— Да, пощады к иноверцам они не ведают. Фанатики, что с них возьмешь. Темный народ. — Комаровский поерзал в кресле, выбирая удобное положение. — И много они наших захватили?
— Ни одного гражданина России на борту «Боинга» не было.
— Тогда почему весь этот сыр-бор? — Задав этот вопрос, Комаровский смутился. Получалось, что на граждан других стран ему наплевать. — Я хочу сказать, — поправился он, — почему Джамхад обратился к вам, а не в ООН или Европарламент? Чего он от нас хочет? Мы-то ему зачем?
— Должен признаться, меня требования тоже несколько удивили.
— Вот как?
— Да, Валентин Сергеевич. В девяностые годы талибы воевали на стороне чеченских сепаратистов…

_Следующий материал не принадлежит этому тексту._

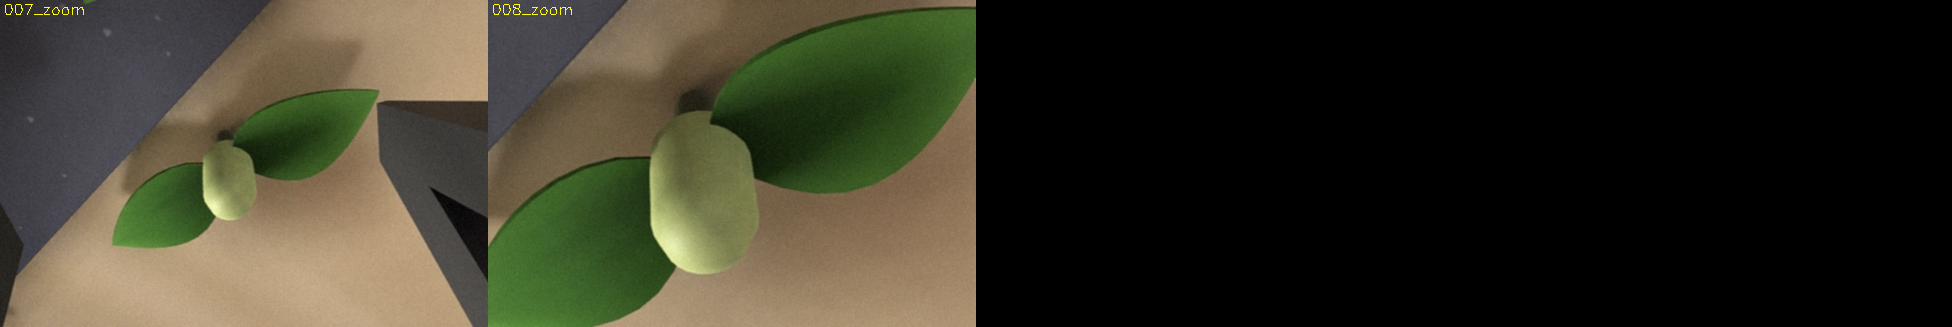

— Да помню я, помню. — Комаровский сверкнул глазами. — Отпетые головорезы. Мразь. Никого не щадили — ни своих братьев-мусульман, ни православных. Но, хочу отдать им должное, вели себя отважно. Я бы даже сказал, отчаянно. Накурятся своего зелья — и море им по колено, бегут напролом, орут: «Аллах акбар». Помню, под Гудермесом один такой отряд во главе с… Гм, простите. Увлекся.
— Так вот, — продолжил Каминский, терпеливо переждавший генеральскую тираду, — Джамхад требует выдать им талибов, которые по сей день находятся на территории России. Не на воле, естественно, в местах не столь отдаленных, как говорится. Кто в Сибири, кто на Севере, кто в Поволжье.
— Вон оно что! И скольких своих они хотят заполучить обратно?
— Десятерых. Всего десятерых.
— Что-то очень уж скромные запросы у этих талибов, — хмыкнул Комаровский.
— В том-то и все дело. — Каминский понизил голос, хотя подслушать их не могла ни одна живая душа, разве что призраки, якобы водившиеся в таинственном здании на Старой площади. — Завтра… Точнее, сегодня в два часа дня я должен позвонить Джамхаду и сообщить, что заключенные талибы доставлены в Москву. Кстати говоря, их уже этапируют.
— Всех десятерых? — уточнил Комаровский.
— Нет, один скончался от туберкулеза четыре года назад. Итого остается девять, включая инвалида.
— Искалечили в местах лишения свободы?
— Никто его не калечил. Подался в бега, отморозил ноги. Левую ампутировали, правую сожрала гангрена. В общем, не жилец. Говорящий обрубок. На ладан дышит. Больше года не протянет, как утверждают медики.
— Об этом Джамхаду сообщать заранее не стоит, — заметил генерал.
— Я тоже так думаю.
— А покойника лучше не скрывать, — посоветовал Комаровский.
— И здесь наши мнения совпадают, — кивнул Каминский. — Но есть во всей этой истории одна неувязка, которая не дает мне покоя. Сомнения меня гложут.
Сделав это признание, он встал, прошелся до стола и обратно, снова сел и наклонился вперед, облокотившись на низкий столик. В ярком свете его лицо казалось лоснящимся, словно покрытым испариной. Круги под глазами четко обрисовывали очертание глазниц, придавая Каминскому что-то демоническое.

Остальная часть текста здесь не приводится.